OpenID suffers from this same problem, but I can see it leading to a chain reaction of lameness that brings us right back to where we are now, in terms of identity on the web:

  1. Let's say you set up your own OpenID provider, littleguy.example.com. This is the core of OpenID's openness: anyone can set up their own provider. They have a list, or you can make your own. The account or server where your provider lives may be compromised, but OpenID consumers have no way of knowing it. How can they be informed that littleguy.example.com is actually a wolf in sheep's clothing?
  2. Because it's difficult to know whose identity provider is secure and trustworthy, smart identity consumers who actually let you do stuff with your identity will exercise caution in choosing the OpenID's they accept.

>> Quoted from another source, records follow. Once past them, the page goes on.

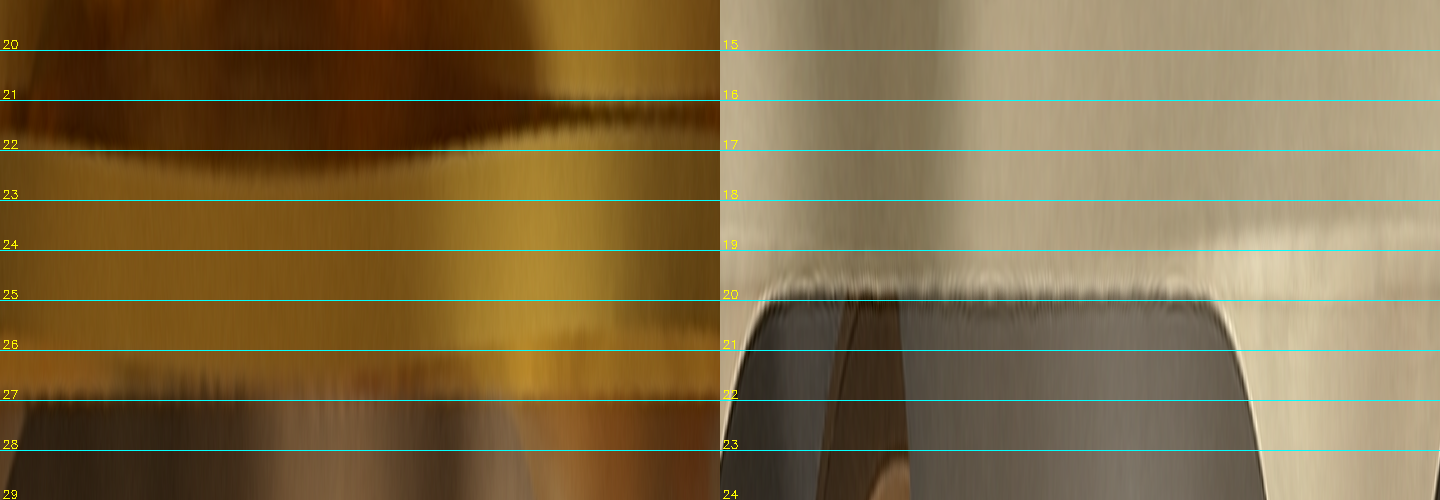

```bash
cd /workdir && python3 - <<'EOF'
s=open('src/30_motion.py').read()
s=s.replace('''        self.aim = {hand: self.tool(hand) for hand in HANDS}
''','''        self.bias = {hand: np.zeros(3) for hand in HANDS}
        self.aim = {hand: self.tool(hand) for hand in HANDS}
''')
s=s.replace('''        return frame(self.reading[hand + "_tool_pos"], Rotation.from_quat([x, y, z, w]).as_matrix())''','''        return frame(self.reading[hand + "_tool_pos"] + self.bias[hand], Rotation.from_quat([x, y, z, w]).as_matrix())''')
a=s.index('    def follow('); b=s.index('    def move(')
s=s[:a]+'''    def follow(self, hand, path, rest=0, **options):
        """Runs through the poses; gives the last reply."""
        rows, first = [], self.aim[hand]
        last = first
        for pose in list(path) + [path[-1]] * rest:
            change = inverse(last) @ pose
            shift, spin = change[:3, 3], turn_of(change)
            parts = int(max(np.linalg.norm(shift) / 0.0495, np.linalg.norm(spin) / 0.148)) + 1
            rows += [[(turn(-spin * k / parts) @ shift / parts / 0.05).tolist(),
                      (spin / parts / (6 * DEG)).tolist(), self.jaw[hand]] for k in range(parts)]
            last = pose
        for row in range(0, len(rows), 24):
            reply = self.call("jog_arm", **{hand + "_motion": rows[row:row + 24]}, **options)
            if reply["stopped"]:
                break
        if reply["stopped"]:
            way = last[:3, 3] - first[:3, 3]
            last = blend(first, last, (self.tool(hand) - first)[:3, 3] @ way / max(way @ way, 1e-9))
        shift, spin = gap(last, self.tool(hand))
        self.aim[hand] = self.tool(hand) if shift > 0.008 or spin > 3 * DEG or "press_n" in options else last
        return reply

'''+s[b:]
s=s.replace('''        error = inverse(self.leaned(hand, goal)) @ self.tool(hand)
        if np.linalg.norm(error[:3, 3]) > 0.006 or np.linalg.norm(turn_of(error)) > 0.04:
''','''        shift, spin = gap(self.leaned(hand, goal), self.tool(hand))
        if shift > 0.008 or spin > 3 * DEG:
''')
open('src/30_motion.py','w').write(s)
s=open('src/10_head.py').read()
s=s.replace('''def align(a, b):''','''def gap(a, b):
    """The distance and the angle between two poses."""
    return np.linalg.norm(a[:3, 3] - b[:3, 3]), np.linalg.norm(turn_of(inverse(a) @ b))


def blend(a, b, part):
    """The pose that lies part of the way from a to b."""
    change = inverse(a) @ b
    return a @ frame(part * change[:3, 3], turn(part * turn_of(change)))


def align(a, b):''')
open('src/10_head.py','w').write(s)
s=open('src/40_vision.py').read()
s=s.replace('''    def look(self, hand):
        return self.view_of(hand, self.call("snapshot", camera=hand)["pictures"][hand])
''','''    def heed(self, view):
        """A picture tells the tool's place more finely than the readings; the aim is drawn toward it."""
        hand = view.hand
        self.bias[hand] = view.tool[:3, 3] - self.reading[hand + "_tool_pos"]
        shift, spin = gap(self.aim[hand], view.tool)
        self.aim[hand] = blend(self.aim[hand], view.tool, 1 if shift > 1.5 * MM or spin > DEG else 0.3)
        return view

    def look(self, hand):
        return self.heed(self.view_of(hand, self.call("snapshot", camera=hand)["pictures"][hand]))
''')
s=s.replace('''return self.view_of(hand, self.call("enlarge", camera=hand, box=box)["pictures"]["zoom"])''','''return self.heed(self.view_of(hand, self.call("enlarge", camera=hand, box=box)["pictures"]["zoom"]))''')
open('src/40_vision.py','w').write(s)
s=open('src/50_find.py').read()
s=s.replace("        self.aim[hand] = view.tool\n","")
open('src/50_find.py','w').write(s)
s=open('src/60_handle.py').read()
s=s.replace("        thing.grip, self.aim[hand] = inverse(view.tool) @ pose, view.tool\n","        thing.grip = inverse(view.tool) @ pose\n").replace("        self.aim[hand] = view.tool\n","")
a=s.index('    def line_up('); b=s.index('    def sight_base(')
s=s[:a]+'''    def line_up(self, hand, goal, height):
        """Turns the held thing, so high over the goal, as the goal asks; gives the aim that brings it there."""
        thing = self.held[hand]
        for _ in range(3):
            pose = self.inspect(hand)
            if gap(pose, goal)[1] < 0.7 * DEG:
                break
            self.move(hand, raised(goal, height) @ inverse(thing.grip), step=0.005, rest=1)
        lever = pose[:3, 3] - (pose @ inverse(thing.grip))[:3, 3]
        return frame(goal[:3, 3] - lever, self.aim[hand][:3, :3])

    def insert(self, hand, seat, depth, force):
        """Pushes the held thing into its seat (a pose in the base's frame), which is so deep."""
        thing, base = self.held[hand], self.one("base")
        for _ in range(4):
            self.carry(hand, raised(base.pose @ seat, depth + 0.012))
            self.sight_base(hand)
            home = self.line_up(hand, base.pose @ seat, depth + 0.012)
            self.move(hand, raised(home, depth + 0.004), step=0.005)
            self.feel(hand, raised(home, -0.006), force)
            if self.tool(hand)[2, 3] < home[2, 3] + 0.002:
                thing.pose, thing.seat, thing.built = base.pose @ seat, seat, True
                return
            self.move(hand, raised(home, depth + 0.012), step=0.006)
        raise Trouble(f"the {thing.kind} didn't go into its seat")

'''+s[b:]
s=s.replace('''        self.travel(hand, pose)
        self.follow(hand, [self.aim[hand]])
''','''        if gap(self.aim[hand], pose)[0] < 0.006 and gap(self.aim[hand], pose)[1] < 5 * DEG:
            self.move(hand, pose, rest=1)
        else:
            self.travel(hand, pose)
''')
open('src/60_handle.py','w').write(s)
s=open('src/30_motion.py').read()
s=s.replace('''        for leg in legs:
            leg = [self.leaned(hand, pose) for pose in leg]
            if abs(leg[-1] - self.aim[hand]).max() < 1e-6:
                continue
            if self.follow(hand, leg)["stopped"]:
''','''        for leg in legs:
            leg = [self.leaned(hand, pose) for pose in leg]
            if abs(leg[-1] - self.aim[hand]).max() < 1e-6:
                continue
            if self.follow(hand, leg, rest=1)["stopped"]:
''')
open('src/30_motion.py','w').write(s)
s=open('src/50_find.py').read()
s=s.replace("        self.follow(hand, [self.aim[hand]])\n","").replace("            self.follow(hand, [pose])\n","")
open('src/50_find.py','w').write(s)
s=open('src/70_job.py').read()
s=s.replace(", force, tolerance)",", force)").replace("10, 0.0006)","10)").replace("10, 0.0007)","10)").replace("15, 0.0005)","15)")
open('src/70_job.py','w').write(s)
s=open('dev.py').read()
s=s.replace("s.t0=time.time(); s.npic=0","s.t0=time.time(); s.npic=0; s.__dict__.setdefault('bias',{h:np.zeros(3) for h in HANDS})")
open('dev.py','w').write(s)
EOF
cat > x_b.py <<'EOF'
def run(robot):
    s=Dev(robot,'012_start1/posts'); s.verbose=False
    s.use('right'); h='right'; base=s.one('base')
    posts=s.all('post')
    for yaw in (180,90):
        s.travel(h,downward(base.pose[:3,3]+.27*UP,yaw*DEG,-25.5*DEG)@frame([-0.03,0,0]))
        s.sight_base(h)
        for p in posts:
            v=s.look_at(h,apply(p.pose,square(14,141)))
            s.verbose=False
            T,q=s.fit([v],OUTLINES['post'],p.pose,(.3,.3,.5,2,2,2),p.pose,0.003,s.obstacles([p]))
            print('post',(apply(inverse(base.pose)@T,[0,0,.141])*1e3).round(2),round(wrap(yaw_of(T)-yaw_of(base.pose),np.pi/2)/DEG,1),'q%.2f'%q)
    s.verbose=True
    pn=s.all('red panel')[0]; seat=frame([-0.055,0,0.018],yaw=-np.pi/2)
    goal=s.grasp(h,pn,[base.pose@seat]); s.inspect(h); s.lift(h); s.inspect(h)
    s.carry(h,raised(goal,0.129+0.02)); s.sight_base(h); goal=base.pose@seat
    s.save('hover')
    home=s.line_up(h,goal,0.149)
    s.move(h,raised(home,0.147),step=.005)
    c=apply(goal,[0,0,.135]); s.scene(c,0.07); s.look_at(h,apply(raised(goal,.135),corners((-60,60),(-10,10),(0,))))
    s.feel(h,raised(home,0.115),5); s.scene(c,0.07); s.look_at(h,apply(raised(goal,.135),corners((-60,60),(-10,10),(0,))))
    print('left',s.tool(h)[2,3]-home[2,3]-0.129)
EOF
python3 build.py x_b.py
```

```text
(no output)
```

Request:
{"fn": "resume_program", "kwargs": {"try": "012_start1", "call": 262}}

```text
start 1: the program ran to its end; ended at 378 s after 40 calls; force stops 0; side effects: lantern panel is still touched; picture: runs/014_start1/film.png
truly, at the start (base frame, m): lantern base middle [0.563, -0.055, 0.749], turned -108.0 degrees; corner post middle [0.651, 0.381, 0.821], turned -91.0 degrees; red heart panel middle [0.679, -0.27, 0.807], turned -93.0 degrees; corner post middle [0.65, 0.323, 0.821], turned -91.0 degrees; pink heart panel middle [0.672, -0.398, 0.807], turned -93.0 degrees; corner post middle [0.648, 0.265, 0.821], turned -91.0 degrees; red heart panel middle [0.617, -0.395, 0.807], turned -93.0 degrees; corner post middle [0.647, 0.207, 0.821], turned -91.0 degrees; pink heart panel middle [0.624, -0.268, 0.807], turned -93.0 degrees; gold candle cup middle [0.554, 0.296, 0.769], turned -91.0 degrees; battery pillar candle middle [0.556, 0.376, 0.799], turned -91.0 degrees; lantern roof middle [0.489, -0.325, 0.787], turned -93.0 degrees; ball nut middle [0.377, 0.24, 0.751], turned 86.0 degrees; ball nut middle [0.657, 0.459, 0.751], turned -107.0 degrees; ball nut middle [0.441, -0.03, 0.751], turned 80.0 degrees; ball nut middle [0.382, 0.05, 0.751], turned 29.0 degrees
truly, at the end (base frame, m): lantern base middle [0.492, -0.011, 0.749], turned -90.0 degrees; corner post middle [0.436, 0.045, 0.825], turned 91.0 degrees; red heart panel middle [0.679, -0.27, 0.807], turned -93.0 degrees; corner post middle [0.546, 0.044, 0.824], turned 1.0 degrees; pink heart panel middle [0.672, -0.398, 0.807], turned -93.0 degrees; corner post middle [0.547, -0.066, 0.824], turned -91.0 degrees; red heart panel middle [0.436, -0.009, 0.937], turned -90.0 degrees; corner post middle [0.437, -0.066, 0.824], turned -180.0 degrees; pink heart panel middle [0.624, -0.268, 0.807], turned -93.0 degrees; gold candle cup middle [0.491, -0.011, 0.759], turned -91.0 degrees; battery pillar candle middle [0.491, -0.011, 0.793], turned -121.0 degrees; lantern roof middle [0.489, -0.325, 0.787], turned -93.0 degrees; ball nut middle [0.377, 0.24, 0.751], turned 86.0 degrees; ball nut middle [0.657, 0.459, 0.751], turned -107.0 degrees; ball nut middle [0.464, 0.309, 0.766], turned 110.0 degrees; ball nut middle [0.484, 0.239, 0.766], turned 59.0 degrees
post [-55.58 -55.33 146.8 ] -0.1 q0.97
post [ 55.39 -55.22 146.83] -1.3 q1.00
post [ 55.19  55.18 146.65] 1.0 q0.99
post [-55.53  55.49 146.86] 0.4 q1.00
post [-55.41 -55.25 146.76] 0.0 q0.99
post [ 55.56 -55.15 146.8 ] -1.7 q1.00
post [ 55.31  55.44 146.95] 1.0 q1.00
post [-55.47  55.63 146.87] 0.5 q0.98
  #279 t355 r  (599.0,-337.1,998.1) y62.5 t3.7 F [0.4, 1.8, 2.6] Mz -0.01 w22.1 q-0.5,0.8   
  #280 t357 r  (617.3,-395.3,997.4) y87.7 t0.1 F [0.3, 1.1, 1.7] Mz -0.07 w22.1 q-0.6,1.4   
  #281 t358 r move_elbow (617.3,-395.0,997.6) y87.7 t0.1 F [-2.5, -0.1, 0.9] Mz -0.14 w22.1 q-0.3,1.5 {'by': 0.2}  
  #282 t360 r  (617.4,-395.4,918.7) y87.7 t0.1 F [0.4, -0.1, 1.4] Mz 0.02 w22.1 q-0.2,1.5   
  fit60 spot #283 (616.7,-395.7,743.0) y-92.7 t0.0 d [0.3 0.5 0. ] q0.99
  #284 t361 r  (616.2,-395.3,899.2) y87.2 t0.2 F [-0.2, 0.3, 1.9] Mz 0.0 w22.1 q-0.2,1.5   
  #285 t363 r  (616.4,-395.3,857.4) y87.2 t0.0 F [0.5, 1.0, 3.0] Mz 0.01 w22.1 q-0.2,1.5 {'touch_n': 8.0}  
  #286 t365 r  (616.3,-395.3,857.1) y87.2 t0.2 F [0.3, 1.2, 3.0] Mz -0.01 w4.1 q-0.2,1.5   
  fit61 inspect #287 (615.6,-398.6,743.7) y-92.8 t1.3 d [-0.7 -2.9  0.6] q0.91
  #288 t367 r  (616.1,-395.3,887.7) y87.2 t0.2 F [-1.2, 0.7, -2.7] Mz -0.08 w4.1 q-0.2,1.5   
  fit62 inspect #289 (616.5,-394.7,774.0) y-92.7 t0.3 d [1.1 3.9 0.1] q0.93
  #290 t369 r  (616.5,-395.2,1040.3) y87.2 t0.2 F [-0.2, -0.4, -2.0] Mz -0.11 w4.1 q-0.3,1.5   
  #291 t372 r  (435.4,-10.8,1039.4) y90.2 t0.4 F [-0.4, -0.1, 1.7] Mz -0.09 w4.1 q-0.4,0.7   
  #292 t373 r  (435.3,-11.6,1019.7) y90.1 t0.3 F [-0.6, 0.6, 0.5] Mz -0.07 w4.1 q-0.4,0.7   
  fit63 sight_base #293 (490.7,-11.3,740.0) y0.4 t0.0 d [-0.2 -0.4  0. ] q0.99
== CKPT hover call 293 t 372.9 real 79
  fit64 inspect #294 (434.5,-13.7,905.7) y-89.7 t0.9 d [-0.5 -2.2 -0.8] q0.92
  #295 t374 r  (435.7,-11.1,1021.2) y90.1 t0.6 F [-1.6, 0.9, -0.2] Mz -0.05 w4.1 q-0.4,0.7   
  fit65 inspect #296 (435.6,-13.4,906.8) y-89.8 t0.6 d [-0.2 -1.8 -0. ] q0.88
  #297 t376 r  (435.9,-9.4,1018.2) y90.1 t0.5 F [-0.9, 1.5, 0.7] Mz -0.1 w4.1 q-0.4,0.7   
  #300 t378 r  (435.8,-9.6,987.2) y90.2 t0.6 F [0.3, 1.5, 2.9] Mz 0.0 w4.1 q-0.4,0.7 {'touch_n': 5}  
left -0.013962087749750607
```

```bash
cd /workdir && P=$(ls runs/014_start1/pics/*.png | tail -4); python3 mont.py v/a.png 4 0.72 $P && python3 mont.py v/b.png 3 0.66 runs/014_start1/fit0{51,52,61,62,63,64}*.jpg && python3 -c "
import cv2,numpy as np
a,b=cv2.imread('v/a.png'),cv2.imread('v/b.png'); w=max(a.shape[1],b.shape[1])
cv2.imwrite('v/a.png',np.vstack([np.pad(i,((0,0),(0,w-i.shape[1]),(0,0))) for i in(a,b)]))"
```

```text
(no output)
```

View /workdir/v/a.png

SomeBigCo might decide to not accept identities from littleguy.example.com, treating it like an easily-faked drivers license. This is the point where OpenID's openness stops being important: the protocol may be pure, but participants still have to decide whom they can trust.
  3. It's kind of a crapshoot to figure out why SomeBigCo refuses to accept your provider, so you follow Simon's advice and set up a SomeBigCo identity. The point of OpenID is to have just one, so that's the one you decide to stick with. Now, every time you use that identity to authenticate someplace, SomeBigCo gets to know. It knows about your SomeBigCo accounts, your OtherBigCo accounts, and all your LittleOrg accounts, which is immensely valuable marketing information. If SomeBigCo knows that I have a $50/month Twitter Pro account, I start to look like the kind of person who might pony up for other services. Maybe SomeBigCo sells this information because its shareholders demand it be monetized, or an employee with a meth addiction and a vendetta decides to sell it on the black market. Maybe SomeBiggerCo buys SomeBigCo to get their hands on it. The point is that it's worth money.
  4. Meanwhile, OtherBigCo is unhappy that SomeBigCo knows all this stuff about when its users log into their OtherBigCo accounts, so it decides to stop accepting any non-OtherBigCo identities. All the value in OpenID is in being a provider, as Microsoft discovered when Passport got nowhere with non-MS companies who didn't like the idea of giving all their user information to Microsoft for free. This is square one: Yahoo!, Google, and Microsoft will happily provide OpenID, but see no long-term sense in consuming it. Your "identity" becomes useless anywhere outside those walled gardens, except in its original use case: leaving comments on blogs.

This is as it should be. People who know me know that I like to kill off old accounts as often as I start new ones, so the permanence of a global identifier has no attraction for me. People who read Danah on teens and social software know that kids happily put tons of time and effort in creating, maintaining, and destroying online identities, so I don't put a lot of faith in the tech consultants whining about how miserable they are having to recreate their LinkedIn buddy lists on last.fm. People who use Mac OS X know that the whole "ZOMG too many passwords!!1!" issue can be dealt with cleanly and elegantly by client-side keychain software that stores your valuables on your own machine, where no one is tempted to sell them for marketing purposes except you (Root's big idea in 2005).

The ridiculous thing about OpenID is that it has no value unless loads of people buy in, which I assume is why there have been so many "we will support OpenID mumble-mumble" announcements in recent months. If it gains any traction at all, it's going to be just like the consumer credit system without all that pesky government oversight getting you a free personal report once a year and going after abusers. It's a cute technical approach to a big, hairy social status quo, and I'm sitting here writing a big-ass diatribe about it because I don't want to find myself forced into signing up for a SomeBigCo account two years from now and getting all my shit stolen or sold, ChoicePoint-style.